Dispensados os vistos legais, atenta a natureza urgente do processo, cumpre apreciar e decidir.
* II. FUNDAMENTOS II.1 DECISÃO DE FACTO Na decisão recorrida foram considerados provados os seguintes factos: “A) A Requerente é uma associação de direito privado, sem fins lucrativos, constituída por produtores florestais, e tem por objeto social a defesa e promoção dos interesses dos produtores e proprietários florestais e o desenvolvimento de ações de preservação e valorização das florestas, dos espaços naturais, da fauna e flora; a defesa e valorização do ambiente, do património natural construído, a conservação da natureza, bem como, de uma maneira geral, a valorização do património fundiário e cultural dos seus associados: cfr. doc. n º 1 junto com o Requerimento Inicial – RI; B) Em 2014-09-17, a Requerente celebrou com a Entidade Requerida um acordo denominado “Contrato de Financiamento nº .....

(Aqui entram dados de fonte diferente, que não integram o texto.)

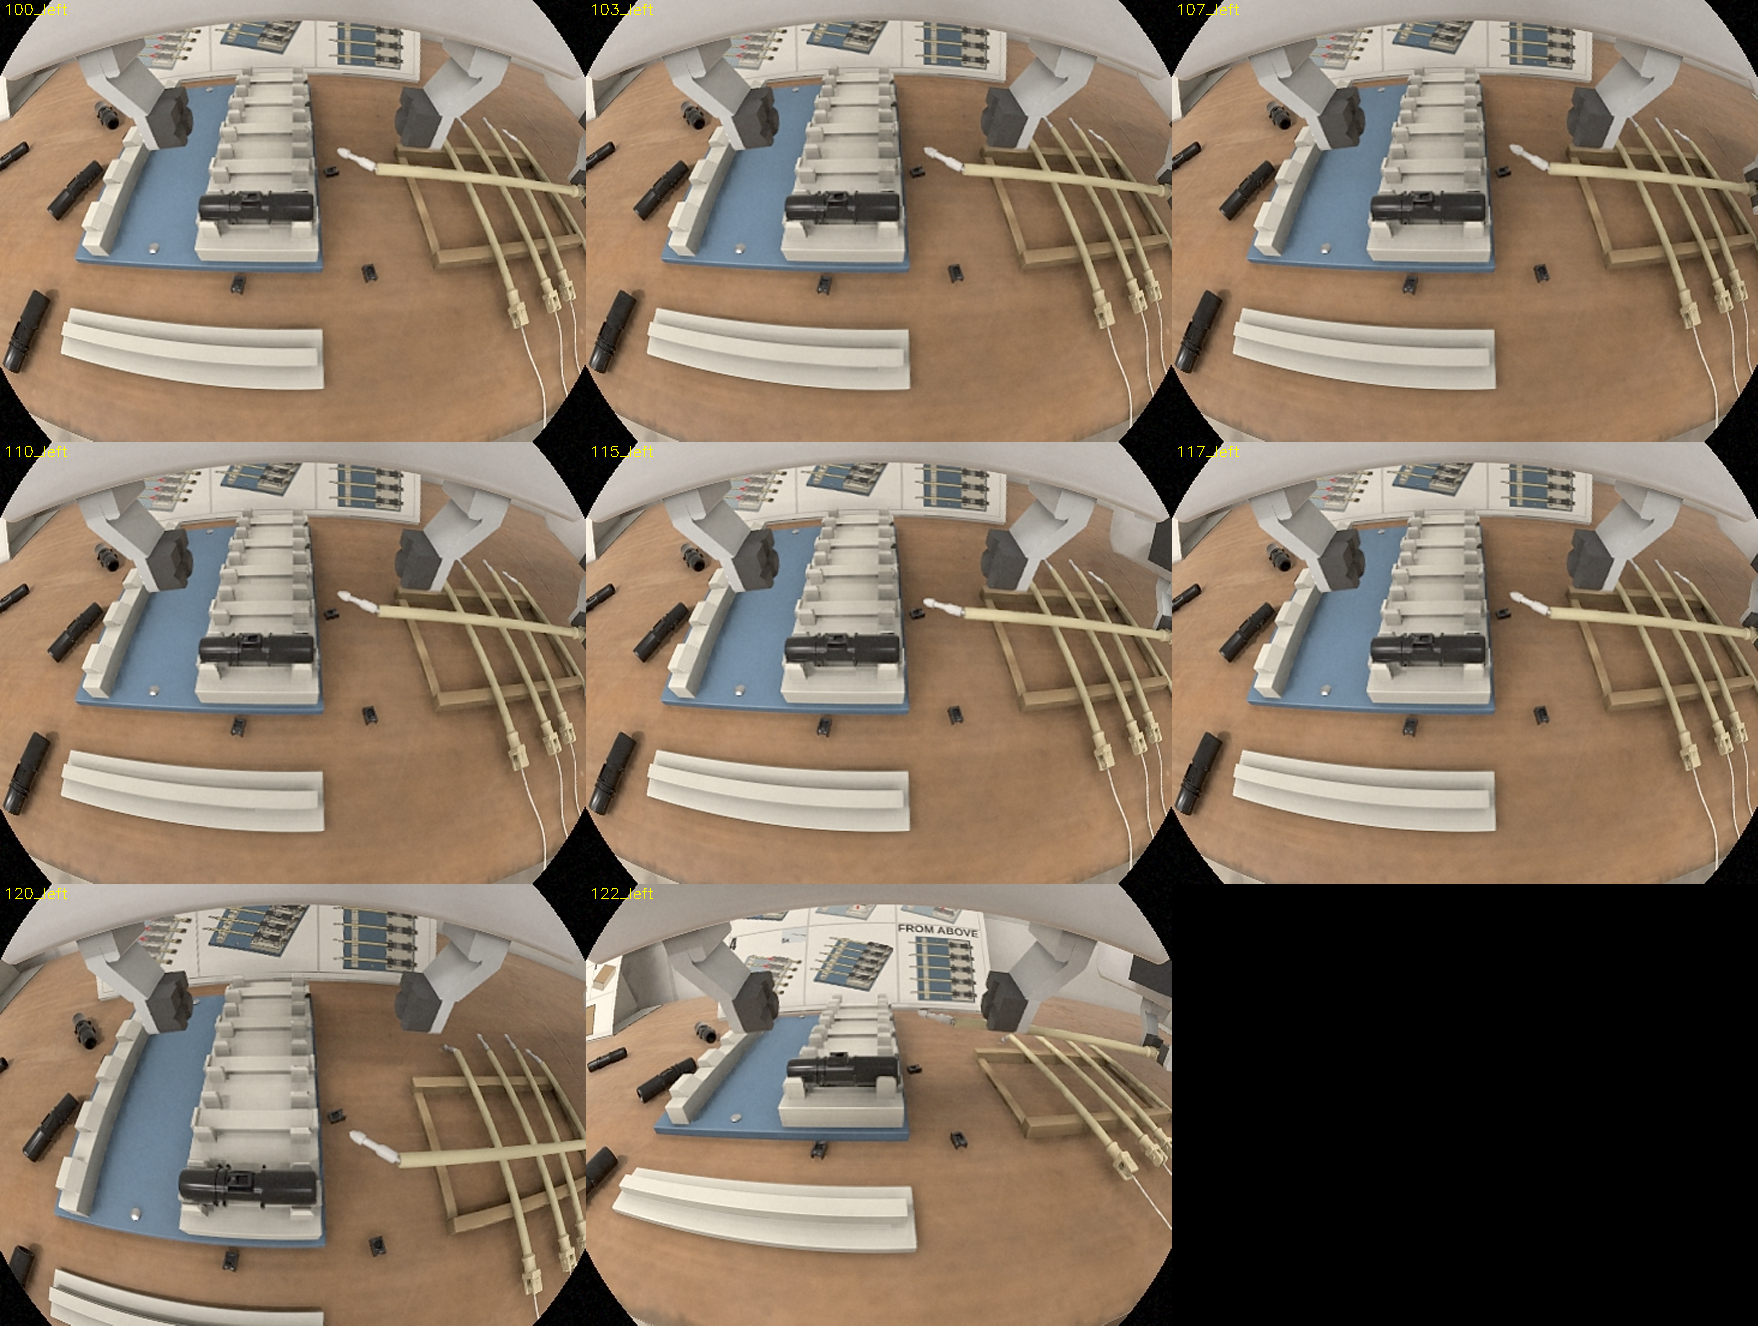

, referente ao pedido de apoio na operação nº .....
, designada por ZONA DE INTERVENÇÃO FLORESTAL DE .....
, no âmbito da candidatura ao Programa PRODER – Programa de Desenvolvimento Rural do Continente: cfr. doc. 2 junto com o RI; C) Do acima referido contrato, ressalta além do mais, que a Entidade Requerida concedeu à Requerente um subsídio não reembolsável no valor de € 1.755.096,09, correspondente a 70,12% do valor do investimento total da operação aprovada para aquela ZIF; que os pagamentos são realizados sob a condição da sua elegibilidade e conformidade com as normas aplicáveis e; ainda que, em caso de incumprimento, pode ocorrer a modificação unilateral do contrato de financiamento e a consequente devolução das ajudas indevidamente recebidas: cfr. doc. n º 2 junto com o RI; D) Em 2017-02-06, a Requerente foi notificada, para efeitos de audiência prévia, nos seguintes termos: 1. Na sequência da ação de controlo administrativo, realizada em 07/06/2016, nomeadamente no decurso dos trabalhos com a Inspeção Geral de Finanças (IGF), no âmbito da Certificação de Contas de 2015, verificou-se uma situação de incumprimento da legislação aplicável a Ação “Proteção contra Agentes Bióticos Nocivos" do PRGDER - Programa de Desenvolvimento Rural do Continente, que se enquadra no Regulamento (CE) n° 1698/2005, de 20 de Setembro, regido a nível nacional pelos Decreto-Lei n° s 2/2008. de 4.01 e Decreto-Lei n° 37-A/2008, de 5.03 (com as alterações que lhes foram introduzidas pelos Decretos-Lei n°s 66/2009, de 20.03, 69/2010, de 16.06 e 62/2012, de 14.03) e pela Portaria n° 1137-D/2008, de 9 de outubro (alterada pela Declaração de Retificação n° 74/2008, pelas Portaria n° 147/2009, pela Portaria n" 739-B/20Q9, pela Declaração de Retificação n° 58/2009 e pela Portaria n" 228/2011).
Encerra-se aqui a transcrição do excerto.